Monthly Archives: November 2010

Exhibit an infinite family of prime ideals in R[x,y] when R is an integral domain

Let R be an integral domain and let a and b be relatively prime integers greater than 0. Prove that the ideal (x^a - y^b) is prime in R[x,y].

We will show that R[x,y]/(x^a - y^b) is an integral domain by demonstrating that it is isomorphic to a subring of the integral domain R[t]. To that end, define a ring homomorphism \varphi : R[x,y] \rightarrow R[t] by extending x \mapsto t^b, y \mapsto t^a, r \mapsto r for r \in R homomorphically. Certainly then \varphi(x^a - y^b) = t^{ab} - t^{ab} = 0, so that (x^a - y^b) \in \mathsf{ker}\ \varphi.
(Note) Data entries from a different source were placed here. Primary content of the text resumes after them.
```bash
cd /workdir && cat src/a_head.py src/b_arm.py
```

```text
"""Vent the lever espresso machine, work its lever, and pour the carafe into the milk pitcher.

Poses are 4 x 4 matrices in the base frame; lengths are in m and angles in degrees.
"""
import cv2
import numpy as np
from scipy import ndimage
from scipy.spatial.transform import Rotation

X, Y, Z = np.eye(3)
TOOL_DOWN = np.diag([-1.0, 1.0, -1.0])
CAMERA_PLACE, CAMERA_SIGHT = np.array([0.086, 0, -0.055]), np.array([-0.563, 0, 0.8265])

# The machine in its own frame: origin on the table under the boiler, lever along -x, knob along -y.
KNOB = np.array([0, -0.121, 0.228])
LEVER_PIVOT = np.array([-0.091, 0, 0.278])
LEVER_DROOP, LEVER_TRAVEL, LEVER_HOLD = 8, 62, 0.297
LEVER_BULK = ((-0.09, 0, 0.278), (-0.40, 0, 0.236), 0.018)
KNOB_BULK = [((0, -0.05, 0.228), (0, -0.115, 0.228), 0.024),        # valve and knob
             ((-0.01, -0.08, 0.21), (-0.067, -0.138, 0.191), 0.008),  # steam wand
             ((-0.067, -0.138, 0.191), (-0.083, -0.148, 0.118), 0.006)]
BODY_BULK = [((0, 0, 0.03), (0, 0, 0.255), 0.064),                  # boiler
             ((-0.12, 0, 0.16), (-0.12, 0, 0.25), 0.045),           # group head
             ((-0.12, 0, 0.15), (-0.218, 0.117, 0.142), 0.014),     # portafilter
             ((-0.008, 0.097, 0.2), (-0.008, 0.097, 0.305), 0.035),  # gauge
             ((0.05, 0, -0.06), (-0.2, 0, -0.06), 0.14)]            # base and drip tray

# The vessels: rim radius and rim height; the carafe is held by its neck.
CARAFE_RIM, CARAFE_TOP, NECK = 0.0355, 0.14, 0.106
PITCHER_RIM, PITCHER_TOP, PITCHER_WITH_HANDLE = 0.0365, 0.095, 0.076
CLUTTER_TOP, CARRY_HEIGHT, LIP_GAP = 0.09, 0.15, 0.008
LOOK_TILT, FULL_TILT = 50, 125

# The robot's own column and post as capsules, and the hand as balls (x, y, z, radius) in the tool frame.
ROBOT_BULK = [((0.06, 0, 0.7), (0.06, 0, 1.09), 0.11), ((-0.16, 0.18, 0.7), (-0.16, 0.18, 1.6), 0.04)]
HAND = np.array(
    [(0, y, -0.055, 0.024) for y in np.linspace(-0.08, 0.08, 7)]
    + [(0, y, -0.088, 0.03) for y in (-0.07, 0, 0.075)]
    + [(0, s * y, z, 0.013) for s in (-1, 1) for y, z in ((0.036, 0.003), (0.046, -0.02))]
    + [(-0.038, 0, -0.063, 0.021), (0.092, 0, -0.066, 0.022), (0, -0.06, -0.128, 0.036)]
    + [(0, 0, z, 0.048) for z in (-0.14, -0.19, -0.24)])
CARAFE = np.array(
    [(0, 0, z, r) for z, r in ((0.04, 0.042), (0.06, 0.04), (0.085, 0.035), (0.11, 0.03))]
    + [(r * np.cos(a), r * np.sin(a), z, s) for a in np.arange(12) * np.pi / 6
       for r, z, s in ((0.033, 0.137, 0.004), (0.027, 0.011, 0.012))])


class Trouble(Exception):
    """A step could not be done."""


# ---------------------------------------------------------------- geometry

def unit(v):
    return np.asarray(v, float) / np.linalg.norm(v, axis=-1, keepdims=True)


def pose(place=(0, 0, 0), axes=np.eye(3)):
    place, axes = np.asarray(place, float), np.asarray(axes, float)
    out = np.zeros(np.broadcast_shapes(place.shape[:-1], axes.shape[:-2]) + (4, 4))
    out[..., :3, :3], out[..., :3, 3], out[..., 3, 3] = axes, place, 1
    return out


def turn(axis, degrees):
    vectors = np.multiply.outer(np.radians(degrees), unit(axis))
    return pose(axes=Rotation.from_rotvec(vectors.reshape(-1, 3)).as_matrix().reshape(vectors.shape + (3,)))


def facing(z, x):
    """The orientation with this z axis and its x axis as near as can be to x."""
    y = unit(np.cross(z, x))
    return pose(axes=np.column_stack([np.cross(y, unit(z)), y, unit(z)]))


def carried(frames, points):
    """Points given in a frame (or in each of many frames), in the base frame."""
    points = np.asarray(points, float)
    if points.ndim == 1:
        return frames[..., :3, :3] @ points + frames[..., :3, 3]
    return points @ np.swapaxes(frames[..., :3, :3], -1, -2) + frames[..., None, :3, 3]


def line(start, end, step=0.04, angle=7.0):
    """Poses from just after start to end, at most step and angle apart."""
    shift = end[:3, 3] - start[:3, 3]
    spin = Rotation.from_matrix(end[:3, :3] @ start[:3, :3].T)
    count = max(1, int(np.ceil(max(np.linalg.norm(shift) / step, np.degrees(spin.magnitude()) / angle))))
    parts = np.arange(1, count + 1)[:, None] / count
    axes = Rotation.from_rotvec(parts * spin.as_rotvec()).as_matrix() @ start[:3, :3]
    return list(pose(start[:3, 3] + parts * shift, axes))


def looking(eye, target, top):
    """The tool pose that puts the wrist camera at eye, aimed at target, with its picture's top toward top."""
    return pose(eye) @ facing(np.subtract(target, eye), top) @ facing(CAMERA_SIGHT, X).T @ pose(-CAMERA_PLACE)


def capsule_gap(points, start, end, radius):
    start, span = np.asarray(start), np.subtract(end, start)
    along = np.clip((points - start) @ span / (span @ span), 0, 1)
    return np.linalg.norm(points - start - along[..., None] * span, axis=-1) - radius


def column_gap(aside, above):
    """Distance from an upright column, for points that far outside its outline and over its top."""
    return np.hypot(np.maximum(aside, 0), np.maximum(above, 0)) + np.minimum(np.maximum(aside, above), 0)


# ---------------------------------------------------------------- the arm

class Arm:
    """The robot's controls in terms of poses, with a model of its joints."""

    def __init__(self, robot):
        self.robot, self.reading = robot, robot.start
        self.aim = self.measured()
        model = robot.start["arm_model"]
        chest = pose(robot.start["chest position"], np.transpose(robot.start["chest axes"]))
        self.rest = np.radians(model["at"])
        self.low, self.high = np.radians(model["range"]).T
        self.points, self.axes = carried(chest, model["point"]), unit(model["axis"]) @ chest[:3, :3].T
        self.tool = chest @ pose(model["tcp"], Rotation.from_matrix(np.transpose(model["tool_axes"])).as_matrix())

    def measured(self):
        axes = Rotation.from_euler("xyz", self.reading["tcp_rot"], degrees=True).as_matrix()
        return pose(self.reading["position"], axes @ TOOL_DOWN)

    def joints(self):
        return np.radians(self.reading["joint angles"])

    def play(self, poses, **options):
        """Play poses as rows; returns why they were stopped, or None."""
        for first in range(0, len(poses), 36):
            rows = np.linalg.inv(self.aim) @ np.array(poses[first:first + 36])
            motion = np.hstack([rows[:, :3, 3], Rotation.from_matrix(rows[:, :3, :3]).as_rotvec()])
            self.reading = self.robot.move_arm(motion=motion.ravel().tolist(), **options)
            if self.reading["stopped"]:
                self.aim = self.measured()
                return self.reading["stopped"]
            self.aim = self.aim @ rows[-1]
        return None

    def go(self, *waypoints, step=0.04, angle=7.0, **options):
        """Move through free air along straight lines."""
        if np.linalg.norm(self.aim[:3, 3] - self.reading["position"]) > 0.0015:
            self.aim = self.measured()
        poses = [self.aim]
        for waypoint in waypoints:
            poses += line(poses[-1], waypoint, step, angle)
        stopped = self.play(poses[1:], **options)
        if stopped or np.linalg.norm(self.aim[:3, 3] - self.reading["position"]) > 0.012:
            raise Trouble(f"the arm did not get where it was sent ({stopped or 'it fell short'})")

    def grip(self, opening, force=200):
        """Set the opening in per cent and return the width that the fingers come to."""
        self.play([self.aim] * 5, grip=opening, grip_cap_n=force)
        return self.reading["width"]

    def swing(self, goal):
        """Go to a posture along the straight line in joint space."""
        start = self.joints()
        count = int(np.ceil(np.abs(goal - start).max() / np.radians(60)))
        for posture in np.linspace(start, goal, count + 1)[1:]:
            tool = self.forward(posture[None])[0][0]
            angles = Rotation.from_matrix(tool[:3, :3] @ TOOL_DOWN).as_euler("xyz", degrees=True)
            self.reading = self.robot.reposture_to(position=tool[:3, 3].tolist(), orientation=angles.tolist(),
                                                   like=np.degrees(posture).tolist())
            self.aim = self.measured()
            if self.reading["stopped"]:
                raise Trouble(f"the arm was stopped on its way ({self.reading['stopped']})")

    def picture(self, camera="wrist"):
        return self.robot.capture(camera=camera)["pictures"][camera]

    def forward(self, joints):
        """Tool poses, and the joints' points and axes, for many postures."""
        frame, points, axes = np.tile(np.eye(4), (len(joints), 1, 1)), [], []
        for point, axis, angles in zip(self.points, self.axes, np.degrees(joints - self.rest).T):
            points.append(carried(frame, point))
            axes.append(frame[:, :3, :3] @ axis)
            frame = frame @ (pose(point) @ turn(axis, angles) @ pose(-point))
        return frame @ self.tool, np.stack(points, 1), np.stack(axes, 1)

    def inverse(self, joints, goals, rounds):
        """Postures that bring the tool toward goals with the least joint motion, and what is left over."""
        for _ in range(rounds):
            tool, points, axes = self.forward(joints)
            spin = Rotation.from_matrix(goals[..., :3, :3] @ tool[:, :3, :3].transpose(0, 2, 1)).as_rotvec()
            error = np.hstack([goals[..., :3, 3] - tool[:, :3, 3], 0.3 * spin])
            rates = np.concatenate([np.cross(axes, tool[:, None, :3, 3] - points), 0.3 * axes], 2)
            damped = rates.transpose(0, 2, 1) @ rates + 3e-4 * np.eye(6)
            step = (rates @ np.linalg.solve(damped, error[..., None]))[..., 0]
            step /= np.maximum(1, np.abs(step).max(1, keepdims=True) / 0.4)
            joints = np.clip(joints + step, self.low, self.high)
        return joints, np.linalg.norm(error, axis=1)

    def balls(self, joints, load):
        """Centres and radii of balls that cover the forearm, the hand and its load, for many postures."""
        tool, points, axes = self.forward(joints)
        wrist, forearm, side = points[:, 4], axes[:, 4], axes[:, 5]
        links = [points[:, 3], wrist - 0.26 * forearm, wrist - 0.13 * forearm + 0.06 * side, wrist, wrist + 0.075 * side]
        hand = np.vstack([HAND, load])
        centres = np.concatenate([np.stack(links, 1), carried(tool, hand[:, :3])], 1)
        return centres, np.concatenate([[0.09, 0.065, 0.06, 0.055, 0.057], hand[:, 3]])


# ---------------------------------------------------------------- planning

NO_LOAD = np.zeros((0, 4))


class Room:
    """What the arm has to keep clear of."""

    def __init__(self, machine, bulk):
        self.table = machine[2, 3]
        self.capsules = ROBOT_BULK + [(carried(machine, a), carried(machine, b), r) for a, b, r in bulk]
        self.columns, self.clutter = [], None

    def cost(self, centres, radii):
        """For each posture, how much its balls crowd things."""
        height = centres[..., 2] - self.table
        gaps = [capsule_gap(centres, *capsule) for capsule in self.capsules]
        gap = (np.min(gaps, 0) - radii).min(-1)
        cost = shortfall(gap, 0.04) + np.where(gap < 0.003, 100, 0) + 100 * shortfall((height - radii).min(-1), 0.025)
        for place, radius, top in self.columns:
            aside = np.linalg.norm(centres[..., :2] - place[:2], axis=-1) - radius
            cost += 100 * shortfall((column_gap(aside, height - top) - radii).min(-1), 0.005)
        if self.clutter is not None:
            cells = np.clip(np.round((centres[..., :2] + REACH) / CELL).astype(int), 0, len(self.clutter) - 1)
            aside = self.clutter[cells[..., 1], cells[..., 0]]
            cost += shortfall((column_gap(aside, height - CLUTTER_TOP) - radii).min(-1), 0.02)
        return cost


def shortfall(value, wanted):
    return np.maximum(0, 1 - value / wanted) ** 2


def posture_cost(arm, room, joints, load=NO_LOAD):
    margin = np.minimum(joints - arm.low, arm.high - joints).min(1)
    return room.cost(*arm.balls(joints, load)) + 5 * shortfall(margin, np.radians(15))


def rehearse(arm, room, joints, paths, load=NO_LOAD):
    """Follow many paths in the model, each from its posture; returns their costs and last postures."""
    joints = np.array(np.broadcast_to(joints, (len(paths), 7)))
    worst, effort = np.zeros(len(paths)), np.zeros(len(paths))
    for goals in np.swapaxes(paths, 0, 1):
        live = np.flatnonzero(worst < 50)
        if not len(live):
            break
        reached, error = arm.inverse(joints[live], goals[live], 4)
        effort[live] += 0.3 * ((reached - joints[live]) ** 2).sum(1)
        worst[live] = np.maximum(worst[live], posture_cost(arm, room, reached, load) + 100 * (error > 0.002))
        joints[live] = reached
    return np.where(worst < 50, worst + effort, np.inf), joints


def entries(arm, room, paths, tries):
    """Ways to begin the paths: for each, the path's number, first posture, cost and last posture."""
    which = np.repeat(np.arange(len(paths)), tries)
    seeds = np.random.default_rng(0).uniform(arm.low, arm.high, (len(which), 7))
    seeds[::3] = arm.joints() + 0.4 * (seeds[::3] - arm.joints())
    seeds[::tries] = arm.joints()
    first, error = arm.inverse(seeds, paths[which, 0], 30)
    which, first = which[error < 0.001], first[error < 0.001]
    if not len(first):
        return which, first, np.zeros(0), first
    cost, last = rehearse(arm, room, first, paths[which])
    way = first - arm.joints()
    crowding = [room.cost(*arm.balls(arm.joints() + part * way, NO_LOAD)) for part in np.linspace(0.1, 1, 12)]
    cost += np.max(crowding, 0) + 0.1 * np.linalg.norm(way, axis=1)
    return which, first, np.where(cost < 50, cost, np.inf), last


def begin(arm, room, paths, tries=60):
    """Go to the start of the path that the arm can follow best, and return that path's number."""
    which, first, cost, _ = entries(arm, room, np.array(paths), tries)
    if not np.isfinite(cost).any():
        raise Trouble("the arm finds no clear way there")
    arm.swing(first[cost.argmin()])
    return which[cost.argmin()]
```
Now let \alpha \in R[x,y], and consider the coset \overline{\alpha} \in R[x,y]/(x^a-y^b). We may eliminate powers of \overline{y} greater than b-1 in favor of powers of \overline{x} in the representative \alpha, so that in fact \overline{\alpha} = \overline{\sum_{i=0}^{b-1} \alpha_i y^i}, where \alpha_i \in R[x]. Thus every element of R has the form \alpha = \left( \sum_{i=0}^{b-1} \alpha_i y^i\right) + \alpha^\prime, where \alpha^\prime \in (x^a-y^b). Suppose now that \alpha \in \mathsf{ker}\ \varphi. Then we have \varphi(\alpha) = \sum_{i=0}^{b-1} \varphi(\alpha_i) t^{ai} = 0. Now letting \alpha_i(x) = \sum_{j=0}^m r_{i,j} x^j, we have \varphi(\alpha) = \sum_{i=0}^{b-1} \sum_{j=0}^m r_{i,j} t^{bj + ai}.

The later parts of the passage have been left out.